Очень ясно, что, когда мы спрашиваем о реальном времени какого-либо события или спрашиваем, как долго длилась серия таковых, мы всегда ищем ответ в чем-то, что произошло во внешнем мире. Прохождение звезды через меридиан, положение солнца над горизонтом, дуга, которую описала луна с момента нашего последнего наблюдения, движение стрелок часов, количество песка, которое упало в песочных часах, — эти вещи и подобные им являются индикаторами реального времени. Могут быть индикаторы иного рода; мы можем решить, что полдень, потому что мы голодны, или полночь, потому что мы устали; мы можем утверждать, что проповедник, должно быть, говорил больше часа, потому что он совершенно утомил терпение прихожан. Это более или менее ненадежные знаки истечения времени, но их нельзя рассматривать как опыты прохождения времени, ни кажущегося, ни реального.

Таким образом, мы видим, что реальное пространство и реальное время — это план мировой системы. Они не являются вещами какого-либо рода, и их не следует принимать за вещи. Они не познаются независимо от вещей, хотя, когда мы однажды получили опыт вещей и их изменений, мы можем путем абстрагирования от самих вещей сосредоточить наше внимание на их расположении и на порядке их изменений. Мы можем делить и подразделять пространства и времена без особого обращения к вещам. Но мы никогда не должны забывать, что нам никогда не пришло бы в голову сделать это, более того, что вся процедура была бы абсолютно бессмысленной для нас, если бы реальный мир не открывался в нашем опыте таким, какой он есть.

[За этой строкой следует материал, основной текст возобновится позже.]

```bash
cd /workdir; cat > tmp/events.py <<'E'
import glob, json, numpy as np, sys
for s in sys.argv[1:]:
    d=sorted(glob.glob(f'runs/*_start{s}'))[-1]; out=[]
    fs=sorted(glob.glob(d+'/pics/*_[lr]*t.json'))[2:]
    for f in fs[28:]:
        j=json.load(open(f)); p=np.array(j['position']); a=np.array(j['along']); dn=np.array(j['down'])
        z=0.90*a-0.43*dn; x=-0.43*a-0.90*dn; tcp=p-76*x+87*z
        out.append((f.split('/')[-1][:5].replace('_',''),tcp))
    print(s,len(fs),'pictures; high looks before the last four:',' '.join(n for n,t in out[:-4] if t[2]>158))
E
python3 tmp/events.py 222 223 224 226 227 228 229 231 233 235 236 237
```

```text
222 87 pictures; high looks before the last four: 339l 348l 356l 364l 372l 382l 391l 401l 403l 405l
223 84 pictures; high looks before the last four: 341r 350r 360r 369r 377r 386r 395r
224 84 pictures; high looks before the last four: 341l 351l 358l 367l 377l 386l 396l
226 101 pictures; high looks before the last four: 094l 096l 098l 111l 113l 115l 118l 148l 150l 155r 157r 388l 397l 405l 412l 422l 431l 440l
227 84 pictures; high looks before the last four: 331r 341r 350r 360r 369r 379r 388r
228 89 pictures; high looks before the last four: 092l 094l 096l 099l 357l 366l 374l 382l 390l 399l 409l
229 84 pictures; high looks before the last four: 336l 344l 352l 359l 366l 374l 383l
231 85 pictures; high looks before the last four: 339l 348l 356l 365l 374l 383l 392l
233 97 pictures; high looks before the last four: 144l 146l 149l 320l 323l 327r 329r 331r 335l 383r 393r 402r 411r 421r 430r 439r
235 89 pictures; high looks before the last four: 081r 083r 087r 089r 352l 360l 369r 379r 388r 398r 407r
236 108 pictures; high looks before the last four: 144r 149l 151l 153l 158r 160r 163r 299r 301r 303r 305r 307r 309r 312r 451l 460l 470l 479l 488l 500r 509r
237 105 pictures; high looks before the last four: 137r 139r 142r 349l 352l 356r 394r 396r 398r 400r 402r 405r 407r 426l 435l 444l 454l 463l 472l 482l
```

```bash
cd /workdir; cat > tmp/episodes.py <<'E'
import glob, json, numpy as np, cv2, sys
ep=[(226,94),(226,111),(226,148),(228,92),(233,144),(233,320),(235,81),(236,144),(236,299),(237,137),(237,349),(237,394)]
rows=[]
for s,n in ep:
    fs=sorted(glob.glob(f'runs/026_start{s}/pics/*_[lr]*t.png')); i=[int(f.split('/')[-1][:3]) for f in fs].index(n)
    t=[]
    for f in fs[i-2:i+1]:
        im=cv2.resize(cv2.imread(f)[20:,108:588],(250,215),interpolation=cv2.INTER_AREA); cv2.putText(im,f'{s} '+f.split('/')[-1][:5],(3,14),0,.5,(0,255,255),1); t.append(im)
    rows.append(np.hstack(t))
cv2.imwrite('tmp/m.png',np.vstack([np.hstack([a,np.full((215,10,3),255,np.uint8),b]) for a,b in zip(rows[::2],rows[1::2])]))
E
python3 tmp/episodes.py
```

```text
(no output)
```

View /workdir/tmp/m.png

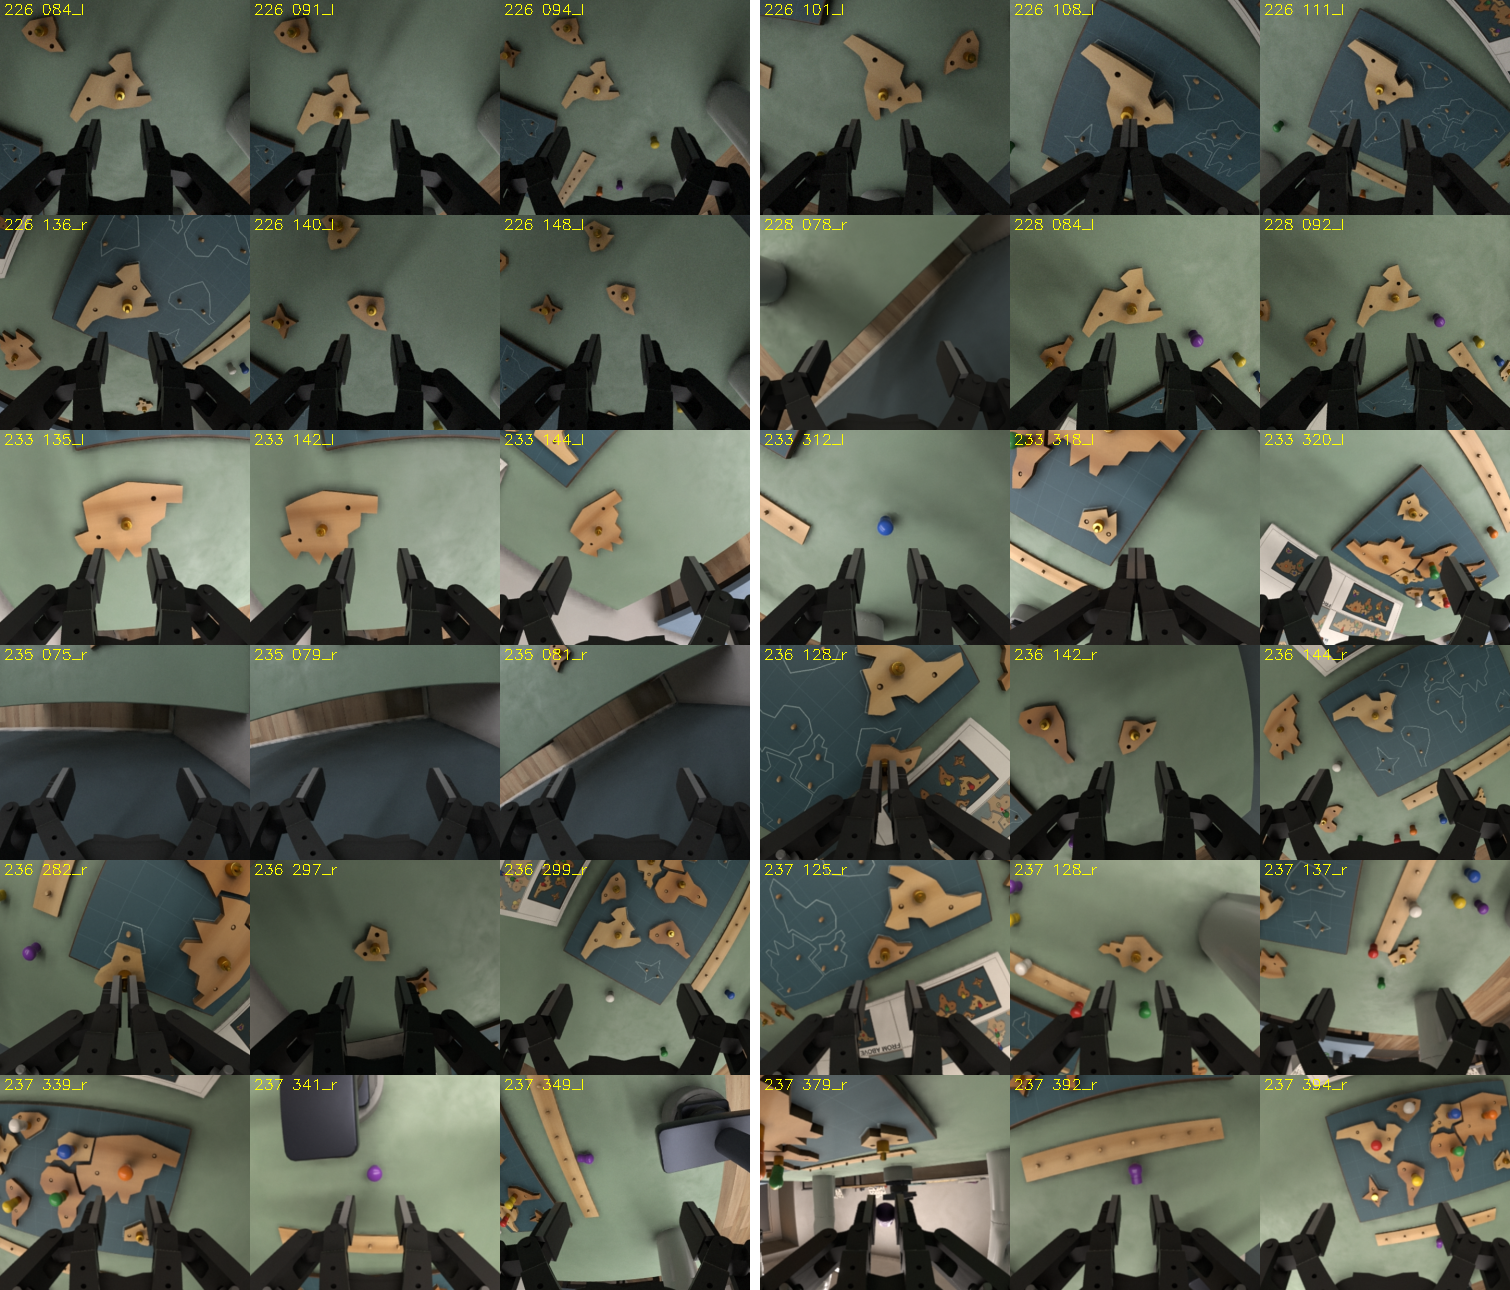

Тот, кто достиг этого понимания природы времени, находится в положении предложить то, что кажется удовлетворительными решениями проблем, которые были выдвинуты выше.

(1) Он может видеть, таким образом, почему абсурдно говорить о какой-либо части времени как становящейся несуществующей. Время — это не что иное, как порядок, великая система отношений. Нельзя отбросить некоторые из них и оставить остальные неизменными, ибо последние подразумевают первые. Послезавтра не было бы послезавтра, если бы завтра не лежало между ним и сегодня. Говорить об отбрасывании завтра и оставлении его тем временем, каким оно мыслилось, — просто бессмыслица.

(2) Он может видеть, почему это не указывает на безмерное самомнение для человека быть готовым сказать, что время бесконечно. Тот, кто говорит это, не обязательно должен быть знаком со всей прошлой и будущей историей реального мира, аспектом которого является время. Мы постоянно абстрагируемся от вещей и рассматриваем только порядок их изменений, и в этом порядке самом по себе нет причин, почему следует устанавливать предел в какой-то точке; действительно, установить такой предел кажется беспричинной нелепостью. Тот, кто говорит, что время бесконечно, не говорит много; он не утверждает существование какого-то рода вещи; он лишь утверждает теоретическую возможность, и разве не является теоретической возможностью то, что может быть бесконечная последовательность реальных изменений в реальном мире?

(3) Очевидно, кроме того, что, когда твердо усвоено значение различия между кажущимся временем и реальным временем, можно с чистой совестью говорить о времени как бесконечно делимом. Конечно, время, непосредственно данное в любом единичном опыте, минута или секунда, которые мы осознаем, пока они проходят, не может рассматриваться как состоящее из бесконечного числа частей. Мы не осознаем непосредственно эти подразделения, и это чудовищное допущение — утверждать, что они должны присутствовать в минуте или секунде, как они воспринимаются.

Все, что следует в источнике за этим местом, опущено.